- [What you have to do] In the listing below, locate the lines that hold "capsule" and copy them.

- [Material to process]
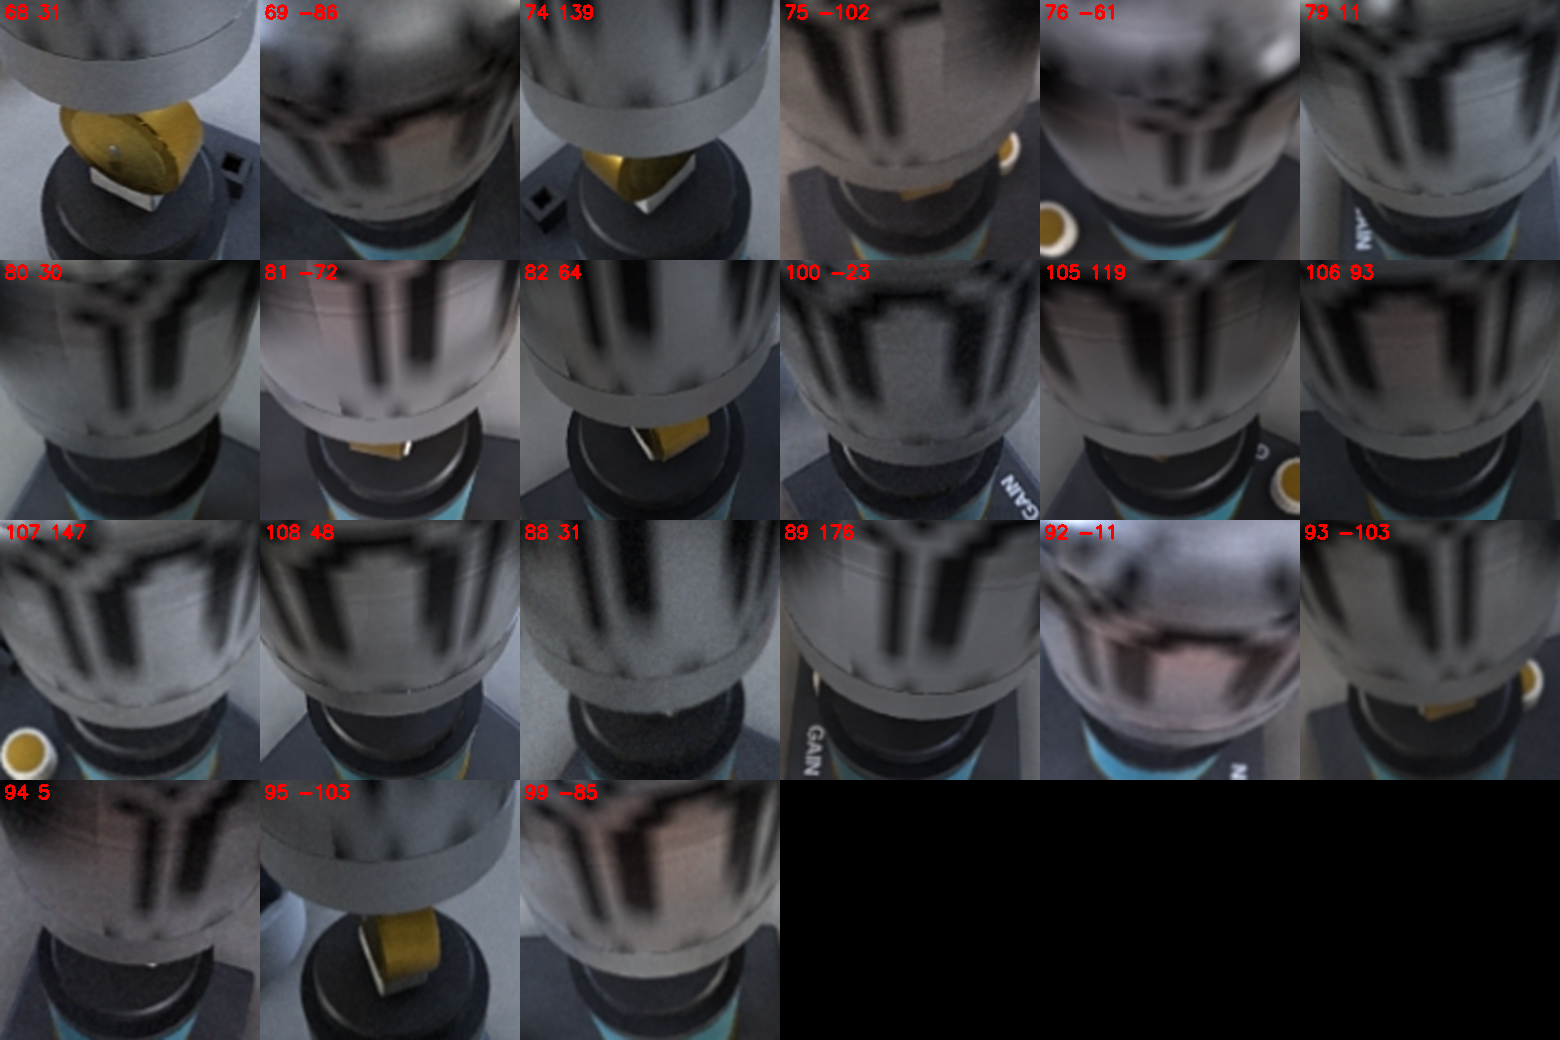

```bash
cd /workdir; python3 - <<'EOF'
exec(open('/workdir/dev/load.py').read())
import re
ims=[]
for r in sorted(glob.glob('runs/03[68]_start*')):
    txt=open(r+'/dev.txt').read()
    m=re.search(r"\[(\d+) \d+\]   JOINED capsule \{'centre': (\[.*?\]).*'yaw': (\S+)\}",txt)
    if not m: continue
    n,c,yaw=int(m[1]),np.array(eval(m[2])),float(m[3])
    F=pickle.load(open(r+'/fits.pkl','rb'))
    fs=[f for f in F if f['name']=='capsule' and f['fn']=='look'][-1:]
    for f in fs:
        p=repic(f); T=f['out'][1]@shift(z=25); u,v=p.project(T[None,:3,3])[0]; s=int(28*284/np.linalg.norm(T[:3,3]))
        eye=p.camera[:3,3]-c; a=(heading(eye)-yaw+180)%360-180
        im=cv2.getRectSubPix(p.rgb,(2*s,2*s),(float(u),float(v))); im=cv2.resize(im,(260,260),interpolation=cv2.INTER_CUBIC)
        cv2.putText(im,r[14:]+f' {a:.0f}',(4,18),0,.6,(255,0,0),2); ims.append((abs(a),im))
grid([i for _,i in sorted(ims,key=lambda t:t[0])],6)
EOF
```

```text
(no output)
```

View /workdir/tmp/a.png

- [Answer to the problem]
    m=re.search(r"\[(\d+) \d+\]   JOINED capsule \{'centre': (\[.*?\]).*'yaw': (\S+)\}",txt)
    fs=[f for f in F if f['name']=='capsule' and f['fn']=='look'][-1:]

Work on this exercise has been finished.